Monday, April 05, 2010

Monday Musings

Fox 9 Storm Prophet Keith Marler has once again smiled upon us with his grace. The sun abounds. Let's muse.


Last week, I wrote, regarding racial epithets and threat hurled at congressman by tea partiers:

I'm certain there are "goons" on the right wielding threats at congressmen. I am equally certain that there are left-wing activists perpetrating hoaxes in an attempt to discredit conservative opposition.

This week, I read:

That crowd (of tea partiers) was a sea of new-media equipment. Not only were tens of thousands people armed with handicams, BlackBerrys and iPods, so also was the mainstream media there, covering every inch of the event. Why did not one mainstream media outlet raise the specter that perhaps a video would exist to prove the events occurred?

Just reminding my readers that I am usually right, not that you need convincing.


A bit late to the game on this, but I really need to opine, since it combines my love of food with my love of decrying our city's nanny-style city council leadership.

Minneapolis recently amended a city ordinance in order to allow food trucks (mobile kitchens, not unlike those found at your local county fair, but with higher quality offerings) to operate in Minneapolis. St. Paul already allows this, but Minneapolis worries that if it doesn't control everything, then everyone will automatically die.

The amendment isn't perfect, nor is it particularly good. Only 25 street food licenses will be allowed, and businesses will have submit proposals for licensure. This means that the vendors will be selected in accordance with the council's own parochial interests.

Chef Shack
is a shoo-in, and you can pencil Parasole Holdings and at least a couple Midtown Global Market players. All good. But you can expect a lot more Green Mill, Smashburger and Jimmy Johns types, bigger companies that are well connected and know this process. Regulation is the enemy of innovation, and there is a lot of regulation here.

A half-assed (or, tight-assed, as the case may be) street vendor solution is no solution at all. So color me hopeful, but not optimistic.


I've wasted too much of my time on Frank Rich, and I'll not waste more of yours. Okay, maybe a bit. His article this week compares Obama to Superman. Literally.

Conservatives are often chided for embracing allegedly mythical personae. What, then, to make of an ideology that regards it's own human leaders as mythical?

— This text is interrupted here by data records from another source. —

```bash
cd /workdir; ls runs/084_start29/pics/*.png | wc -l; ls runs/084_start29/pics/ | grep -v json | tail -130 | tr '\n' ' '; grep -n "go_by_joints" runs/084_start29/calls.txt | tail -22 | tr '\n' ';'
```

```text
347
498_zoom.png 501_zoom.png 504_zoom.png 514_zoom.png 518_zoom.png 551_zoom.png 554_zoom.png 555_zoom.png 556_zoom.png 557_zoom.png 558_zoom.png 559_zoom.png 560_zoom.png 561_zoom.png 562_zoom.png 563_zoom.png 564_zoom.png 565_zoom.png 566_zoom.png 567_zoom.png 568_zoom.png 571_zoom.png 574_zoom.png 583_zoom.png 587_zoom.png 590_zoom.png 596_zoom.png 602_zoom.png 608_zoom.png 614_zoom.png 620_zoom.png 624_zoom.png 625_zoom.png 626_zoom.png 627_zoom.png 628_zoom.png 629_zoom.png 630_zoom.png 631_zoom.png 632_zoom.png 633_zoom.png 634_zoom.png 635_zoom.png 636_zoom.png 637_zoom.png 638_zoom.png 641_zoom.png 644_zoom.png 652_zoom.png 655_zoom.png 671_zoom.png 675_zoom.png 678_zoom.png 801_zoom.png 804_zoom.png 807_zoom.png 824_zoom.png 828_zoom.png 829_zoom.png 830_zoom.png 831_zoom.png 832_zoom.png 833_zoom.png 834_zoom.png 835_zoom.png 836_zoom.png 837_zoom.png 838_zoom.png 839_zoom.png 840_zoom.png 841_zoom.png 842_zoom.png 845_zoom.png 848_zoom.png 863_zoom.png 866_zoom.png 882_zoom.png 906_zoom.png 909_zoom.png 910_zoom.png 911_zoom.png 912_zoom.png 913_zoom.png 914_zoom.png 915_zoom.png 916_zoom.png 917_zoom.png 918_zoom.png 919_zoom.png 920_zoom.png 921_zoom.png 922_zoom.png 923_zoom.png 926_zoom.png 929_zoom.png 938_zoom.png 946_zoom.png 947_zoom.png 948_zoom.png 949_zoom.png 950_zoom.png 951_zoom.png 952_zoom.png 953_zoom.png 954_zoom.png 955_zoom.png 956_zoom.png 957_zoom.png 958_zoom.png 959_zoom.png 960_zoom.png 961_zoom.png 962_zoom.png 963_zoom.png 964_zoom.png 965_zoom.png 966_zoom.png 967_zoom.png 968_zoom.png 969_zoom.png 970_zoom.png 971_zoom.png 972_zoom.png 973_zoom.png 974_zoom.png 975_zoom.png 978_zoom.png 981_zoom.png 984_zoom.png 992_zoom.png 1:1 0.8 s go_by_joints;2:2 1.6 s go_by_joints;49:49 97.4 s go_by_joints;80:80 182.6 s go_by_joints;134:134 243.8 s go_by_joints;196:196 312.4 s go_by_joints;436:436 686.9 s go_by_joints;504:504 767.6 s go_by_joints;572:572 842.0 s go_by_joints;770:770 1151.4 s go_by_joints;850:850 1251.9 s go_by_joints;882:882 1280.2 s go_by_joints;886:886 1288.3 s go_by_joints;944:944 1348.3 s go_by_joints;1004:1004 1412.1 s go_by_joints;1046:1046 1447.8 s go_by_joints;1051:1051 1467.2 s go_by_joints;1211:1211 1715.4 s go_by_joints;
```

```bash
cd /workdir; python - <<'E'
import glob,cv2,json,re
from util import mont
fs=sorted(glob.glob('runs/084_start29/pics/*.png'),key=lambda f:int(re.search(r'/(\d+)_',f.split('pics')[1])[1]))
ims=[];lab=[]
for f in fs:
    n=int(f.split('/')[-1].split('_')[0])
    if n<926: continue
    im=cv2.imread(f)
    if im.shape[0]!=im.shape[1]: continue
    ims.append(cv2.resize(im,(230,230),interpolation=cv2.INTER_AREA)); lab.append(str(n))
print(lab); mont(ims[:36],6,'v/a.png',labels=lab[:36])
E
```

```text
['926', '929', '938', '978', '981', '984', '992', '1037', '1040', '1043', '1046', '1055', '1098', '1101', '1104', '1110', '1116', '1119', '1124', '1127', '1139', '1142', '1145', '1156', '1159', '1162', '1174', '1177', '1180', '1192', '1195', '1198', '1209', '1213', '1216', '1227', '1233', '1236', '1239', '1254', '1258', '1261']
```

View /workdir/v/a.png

How do you respond to ideologues who accuse innocent citizens of engaging in behavior akin to that of the Nazis, based upon the fabrications of a party they believe to be led by superheroes?


In the world of brick and mortar restaurants...

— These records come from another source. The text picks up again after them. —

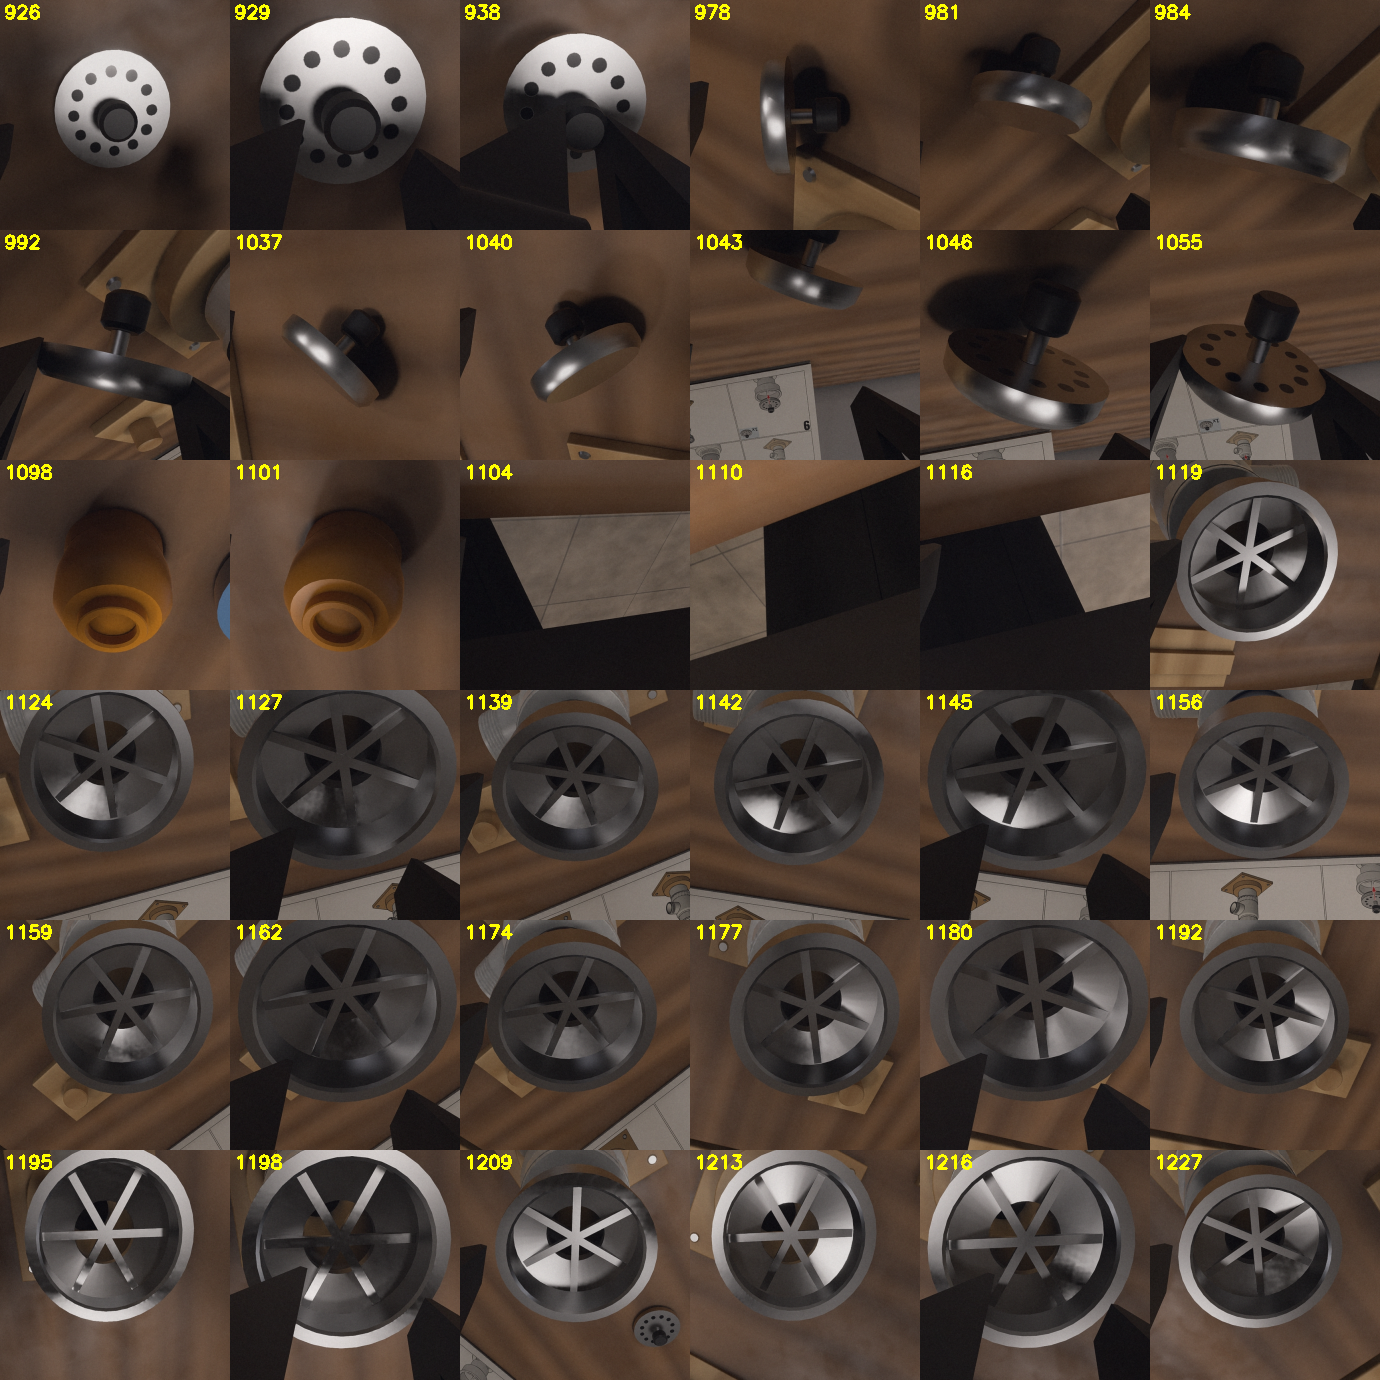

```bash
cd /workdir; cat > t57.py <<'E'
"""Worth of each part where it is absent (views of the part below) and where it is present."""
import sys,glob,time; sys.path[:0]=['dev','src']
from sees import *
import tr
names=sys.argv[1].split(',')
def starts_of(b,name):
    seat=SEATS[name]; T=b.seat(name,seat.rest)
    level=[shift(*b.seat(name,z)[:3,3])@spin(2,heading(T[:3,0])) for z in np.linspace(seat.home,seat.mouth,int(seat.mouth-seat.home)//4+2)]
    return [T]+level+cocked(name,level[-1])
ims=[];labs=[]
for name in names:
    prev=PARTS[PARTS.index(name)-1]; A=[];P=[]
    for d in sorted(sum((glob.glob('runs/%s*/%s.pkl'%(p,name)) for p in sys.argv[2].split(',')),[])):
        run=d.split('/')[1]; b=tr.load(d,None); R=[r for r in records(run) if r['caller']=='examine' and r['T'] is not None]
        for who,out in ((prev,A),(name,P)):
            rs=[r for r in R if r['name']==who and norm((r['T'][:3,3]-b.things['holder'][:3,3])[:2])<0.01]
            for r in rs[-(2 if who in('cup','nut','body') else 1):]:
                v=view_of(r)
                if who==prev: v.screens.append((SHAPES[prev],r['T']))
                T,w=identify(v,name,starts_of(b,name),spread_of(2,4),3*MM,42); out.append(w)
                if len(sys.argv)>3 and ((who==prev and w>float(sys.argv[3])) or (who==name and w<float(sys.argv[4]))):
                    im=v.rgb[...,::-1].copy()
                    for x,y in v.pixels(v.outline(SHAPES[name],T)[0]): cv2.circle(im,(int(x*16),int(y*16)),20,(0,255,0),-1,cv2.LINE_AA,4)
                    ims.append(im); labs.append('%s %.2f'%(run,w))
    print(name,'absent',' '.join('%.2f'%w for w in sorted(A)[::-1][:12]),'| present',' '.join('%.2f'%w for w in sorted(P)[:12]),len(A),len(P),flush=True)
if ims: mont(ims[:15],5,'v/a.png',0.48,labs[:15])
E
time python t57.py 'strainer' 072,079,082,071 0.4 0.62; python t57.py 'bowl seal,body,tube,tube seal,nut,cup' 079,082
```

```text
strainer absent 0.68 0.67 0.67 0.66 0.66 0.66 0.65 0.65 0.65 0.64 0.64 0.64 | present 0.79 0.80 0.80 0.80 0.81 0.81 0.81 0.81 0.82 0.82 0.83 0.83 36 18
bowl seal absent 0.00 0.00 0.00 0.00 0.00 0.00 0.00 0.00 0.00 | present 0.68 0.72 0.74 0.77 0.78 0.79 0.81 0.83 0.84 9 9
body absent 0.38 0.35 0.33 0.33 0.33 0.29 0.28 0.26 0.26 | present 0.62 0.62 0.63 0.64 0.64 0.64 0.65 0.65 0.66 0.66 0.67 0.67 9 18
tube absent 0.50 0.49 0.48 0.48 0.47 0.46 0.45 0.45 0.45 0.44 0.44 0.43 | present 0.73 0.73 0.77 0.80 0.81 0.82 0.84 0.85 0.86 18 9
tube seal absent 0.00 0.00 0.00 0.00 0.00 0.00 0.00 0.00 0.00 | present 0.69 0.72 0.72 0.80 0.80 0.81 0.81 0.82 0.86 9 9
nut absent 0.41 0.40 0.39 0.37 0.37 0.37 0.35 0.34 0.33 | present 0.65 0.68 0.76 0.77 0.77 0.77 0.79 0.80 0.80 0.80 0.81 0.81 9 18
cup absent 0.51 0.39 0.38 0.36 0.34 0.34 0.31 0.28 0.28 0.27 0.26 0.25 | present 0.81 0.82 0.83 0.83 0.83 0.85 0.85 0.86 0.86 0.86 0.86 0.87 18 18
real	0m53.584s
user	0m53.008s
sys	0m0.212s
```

We had a stellar meal on our return visit to Evergreen Chinese. The restaurant resides in the basement of one of those ubiquitous Eat Street mini-malls. Every time we go, I feel like I'm being let in on a secret. If you are fan of "mock" anything (I had the lemongrass mock beef) this is your place, but don't miss the dumplings or the boiled peanuts. Four courses will run you about $15 per person, which makes it among the best values in the cities.


Had a so-so lunch at Caspian Bistro. The ambiance is a cut above what you'll usually find near the 'U', but I like their approach to the gyros sandwich, with lavash style bread rather than the typical pita. The falafel was cold and mushy, and the dolma didn't have any punch to it (for an outstanding take on the latter, visit Emily's Lebanese deli in NE).

Some of the larger entrees coming out of the kitchen looked gorgeous, so a return dinner visit might be in order.


If you enjoy cocktails, you must get to Bradstreet Crafthouse @ the Graves Hotel, and if you like whiskey, you must try their take on the sazerac. To give you an idea of how seriously they take the art, the waitress presented us with a cocktail amuse, served in a port glass. They also make their own bitters and even their own ice. The small plates were well above average as well. This is one of the great Minneapolis experiences. Go.